Герман медленно встал из-за стола. В его движениях чувствовалась сдержанная злость.
— У мамы есть свой дом. Просто Катя уехала в Екатеринбург, Андрей в армии служит. Ей одиноко. Что плохого в том, что она навещает сына?
— Плохо то, что она ПОСТОЯННО здесь! — Лена повысила голос. — Я прихожу с работы, хочу отдохнуть в СВОЁМ доме, а тут...
— В своём? — перебил её Герман, и в его голосе прозвучали стальные нотки.
***
Атмосфера на кухне накалилась до предела. Валентина Петровна нервно теребила край скатерти, явно желая исчезнуть.
— Что значит «в своём»? — повторила Лена, сузив глаза.
Герман сделал глубокий вдох, словно собираясь с духом перед важным разговором.

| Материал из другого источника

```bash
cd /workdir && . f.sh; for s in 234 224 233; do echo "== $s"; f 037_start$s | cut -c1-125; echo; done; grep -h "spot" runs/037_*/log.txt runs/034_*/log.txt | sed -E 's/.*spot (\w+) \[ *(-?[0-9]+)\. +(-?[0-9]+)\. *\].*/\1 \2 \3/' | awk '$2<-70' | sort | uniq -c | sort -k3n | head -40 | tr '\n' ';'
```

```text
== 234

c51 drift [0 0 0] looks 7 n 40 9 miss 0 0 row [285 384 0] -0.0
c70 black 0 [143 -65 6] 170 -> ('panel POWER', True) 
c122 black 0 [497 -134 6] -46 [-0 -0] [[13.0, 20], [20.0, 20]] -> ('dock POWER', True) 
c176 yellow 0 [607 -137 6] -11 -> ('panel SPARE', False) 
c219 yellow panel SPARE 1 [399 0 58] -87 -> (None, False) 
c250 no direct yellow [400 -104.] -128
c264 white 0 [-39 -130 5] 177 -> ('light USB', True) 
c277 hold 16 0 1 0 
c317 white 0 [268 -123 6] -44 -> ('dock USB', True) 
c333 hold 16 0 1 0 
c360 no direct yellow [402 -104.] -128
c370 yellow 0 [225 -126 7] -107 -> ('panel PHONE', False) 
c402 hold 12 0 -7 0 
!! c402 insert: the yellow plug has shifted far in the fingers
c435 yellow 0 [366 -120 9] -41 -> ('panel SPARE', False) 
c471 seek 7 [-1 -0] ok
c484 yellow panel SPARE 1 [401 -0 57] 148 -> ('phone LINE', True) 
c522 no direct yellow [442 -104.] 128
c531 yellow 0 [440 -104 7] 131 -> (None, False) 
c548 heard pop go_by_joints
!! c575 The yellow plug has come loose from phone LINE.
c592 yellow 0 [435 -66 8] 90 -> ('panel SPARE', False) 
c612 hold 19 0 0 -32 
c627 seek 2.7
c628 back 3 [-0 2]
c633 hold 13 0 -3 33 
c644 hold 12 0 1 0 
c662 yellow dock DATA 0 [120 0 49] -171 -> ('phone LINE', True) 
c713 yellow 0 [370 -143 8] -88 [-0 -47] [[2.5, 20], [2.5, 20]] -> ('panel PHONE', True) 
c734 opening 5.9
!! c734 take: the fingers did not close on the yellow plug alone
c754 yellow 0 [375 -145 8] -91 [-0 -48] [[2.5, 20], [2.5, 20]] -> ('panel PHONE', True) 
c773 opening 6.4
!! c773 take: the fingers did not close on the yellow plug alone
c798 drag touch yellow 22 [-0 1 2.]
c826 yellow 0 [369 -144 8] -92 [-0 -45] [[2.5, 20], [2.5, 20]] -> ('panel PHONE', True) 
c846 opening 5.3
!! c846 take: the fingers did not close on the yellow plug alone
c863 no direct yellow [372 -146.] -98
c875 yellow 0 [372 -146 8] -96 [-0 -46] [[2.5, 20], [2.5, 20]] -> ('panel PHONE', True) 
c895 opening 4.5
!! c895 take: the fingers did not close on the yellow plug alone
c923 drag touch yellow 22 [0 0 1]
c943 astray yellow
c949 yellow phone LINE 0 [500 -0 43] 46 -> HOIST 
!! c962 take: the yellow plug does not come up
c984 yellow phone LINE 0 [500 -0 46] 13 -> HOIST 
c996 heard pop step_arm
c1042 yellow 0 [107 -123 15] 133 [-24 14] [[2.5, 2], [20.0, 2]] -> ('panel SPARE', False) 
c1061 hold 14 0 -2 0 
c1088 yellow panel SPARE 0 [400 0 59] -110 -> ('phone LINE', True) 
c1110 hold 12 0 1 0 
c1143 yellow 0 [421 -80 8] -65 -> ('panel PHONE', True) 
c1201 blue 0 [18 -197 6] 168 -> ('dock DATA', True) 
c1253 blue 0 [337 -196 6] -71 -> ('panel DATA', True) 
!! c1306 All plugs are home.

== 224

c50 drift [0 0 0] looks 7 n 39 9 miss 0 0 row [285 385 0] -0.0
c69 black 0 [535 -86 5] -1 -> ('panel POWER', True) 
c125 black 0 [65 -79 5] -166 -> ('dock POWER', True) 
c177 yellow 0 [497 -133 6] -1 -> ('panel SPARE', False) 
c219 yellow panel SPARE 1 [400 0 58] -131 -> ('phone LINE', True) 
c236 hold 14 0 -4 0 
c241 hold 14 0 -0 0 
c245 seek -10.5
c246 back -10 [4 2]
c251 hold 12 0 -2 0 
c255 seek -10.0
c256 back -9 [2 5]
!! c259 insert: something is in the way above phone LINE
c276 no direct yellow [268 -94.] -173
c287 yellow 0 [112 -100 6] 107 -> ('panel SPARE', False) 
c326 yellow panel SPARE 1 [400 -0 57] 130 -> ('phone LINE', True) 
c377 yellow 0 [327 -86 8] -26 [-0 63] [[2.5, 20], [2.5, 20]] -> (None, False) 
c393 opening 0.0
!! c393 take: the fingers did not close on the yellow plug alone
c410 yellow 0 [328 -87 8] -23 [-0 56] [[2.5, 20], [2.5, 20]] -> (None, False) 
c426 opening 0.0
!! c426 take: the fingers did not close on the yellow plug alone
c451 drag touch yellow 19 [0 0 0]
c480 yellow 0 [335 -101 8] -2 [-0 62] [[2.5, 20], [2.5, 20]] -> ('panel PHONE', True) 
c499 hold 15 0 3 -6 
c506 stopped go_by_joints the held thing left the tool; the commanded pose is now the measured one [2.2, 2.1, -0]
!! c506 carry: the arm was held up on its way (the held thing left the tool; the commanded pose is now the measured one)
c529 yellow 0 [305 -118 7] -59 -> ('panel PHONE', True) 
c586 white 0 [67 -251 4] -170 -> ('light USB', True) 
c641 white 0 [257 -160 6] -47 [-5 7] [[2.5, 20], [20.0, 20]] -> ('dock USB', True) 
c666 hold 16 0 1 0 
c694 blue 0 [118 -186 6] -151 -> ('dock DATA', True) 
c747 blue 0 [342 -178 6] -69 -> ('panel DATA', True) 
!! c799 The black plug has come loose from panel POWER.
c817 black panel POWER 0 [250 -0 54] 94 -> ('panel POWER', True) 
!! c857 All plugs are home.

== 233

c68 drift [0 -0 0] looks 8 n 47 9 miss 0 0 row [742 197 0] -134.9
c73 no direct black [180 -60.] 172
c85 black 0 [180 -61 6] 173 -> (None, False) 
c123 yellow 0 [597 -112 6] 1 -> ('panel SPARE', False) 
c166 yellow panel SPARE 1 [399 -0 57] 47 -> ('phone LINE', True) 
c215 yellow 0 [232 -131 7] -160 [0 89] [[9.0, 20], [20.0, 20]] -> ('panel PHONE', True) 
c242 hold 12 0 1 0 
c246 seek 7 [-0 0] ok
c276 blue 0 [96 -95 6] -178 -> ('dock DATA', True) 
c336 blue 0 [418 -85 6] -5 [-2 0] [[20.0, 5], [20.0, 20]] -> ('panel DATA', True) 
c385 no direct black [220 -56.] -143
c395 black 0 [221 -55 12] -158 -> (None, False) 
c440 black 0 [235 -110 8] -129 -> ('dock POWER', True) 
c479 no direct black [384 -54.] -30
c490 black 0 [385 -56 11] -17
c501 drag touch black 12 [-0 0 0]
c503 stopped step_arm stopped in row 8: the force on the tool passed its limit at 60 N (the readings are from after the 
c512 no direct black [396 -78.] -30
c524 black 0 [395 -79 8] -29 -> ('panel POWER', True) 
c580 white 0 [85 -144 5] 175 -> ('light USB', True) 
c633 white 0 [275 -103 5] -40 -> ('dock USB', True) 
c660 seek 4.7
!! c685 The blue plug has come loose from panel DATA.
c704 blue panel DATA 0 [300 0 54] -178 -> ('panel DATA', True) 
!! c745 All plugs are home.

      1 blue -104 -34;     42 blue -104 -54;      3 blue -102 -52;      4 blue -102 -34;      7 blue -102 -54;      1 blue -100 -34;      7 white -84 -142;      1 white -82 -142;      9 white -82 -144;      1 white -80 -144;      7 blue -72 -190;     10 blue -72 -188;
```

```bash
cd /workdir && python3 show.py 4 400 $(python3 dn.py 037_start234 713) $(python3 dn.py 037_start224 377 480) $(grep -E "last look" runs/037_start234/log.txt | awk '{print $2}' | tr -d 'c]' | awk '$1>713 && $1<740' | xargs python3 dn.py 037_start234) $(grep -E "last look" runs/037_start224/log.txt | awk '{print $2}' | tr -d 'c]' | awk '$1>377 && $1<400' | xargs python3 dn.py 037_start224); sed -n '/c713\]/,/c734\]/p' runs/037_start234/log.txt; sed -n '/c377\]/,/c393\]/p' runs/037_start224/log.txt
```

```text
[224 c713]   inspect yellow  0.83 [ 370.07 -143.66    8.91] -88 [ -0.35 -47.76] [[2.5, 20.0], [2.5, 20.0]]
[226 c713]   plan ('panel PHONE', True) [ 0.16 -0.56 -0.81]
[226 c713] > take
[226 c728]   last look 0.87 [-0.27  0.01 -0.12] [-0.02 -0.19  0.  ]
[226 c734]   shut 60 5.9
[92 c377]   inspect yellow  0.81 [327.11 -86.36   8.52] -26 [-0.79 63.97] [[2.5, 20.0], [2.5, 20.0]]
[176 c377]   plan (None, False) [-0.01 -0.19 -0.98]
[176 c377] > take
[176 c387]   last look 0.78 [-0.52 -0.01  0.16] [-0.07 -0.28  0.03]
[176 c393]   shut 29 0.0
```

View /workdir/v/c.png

— Лена, давай вспомним кое-что. Кто дал нам деньги на первоначальный взнос за эту квартиру?
— При чём тут это? — Лена почувствовала, как внутри поднимается тревога.
— При том. Мама продала свою дачу, чтобы помочь нам. Триста тысяч рублей — это были ВСЕ её сбережения на старость. И знаешь что? Доля в этой квартире официально оформлена на неё.
Лена побледнела. Об этом она старалась не думать, вытеснила из памяти неудобный факт.
— И что теперь? Она будет это вечно нам напоминать?
— Она НИКОГДА об этом не напоминала! — взорвался Герман. — НИ РАЗУ за три года! А ещё давай вспомним, кто оплатил половину нашей свадьбы? Кто каждый месяц привозит нам продукты из деревни от бабушки? Кто дал двадцать тысяч, когда твоя мама попала в больницу с инфарктом?
Каждое слово било по Лене, как пощёчина. Но признать свою неправоту она не могла — гордость не позволяла.
— Ну и что? Это не даёт ей права жить у нас!
— Она не живёт у нас! Она приходит раз в неделю на пару часов!
— Пару часов? Да она тут с утра сидит!
— Потому что я её ПОПРОСИЛ прийти! — выкрикнул Герман. — Я хотел с ней посоветоваться насчёт работы, у меня проблемы, а тебе на это наплевать!
— Какого чёрта?! При чём тут я? — Лена топнула ногой. — Ты что, без мамочки решение принять не можешь?
Валентина Петровна встала, держась за спинку стула побелевшими пальцами.
— Дети, пожалуйста, не ссорьтесь из-за меня...
— МАМА, СЯДЬТЕ! — рявкнул Герман так, что обе женщины вздрогнули.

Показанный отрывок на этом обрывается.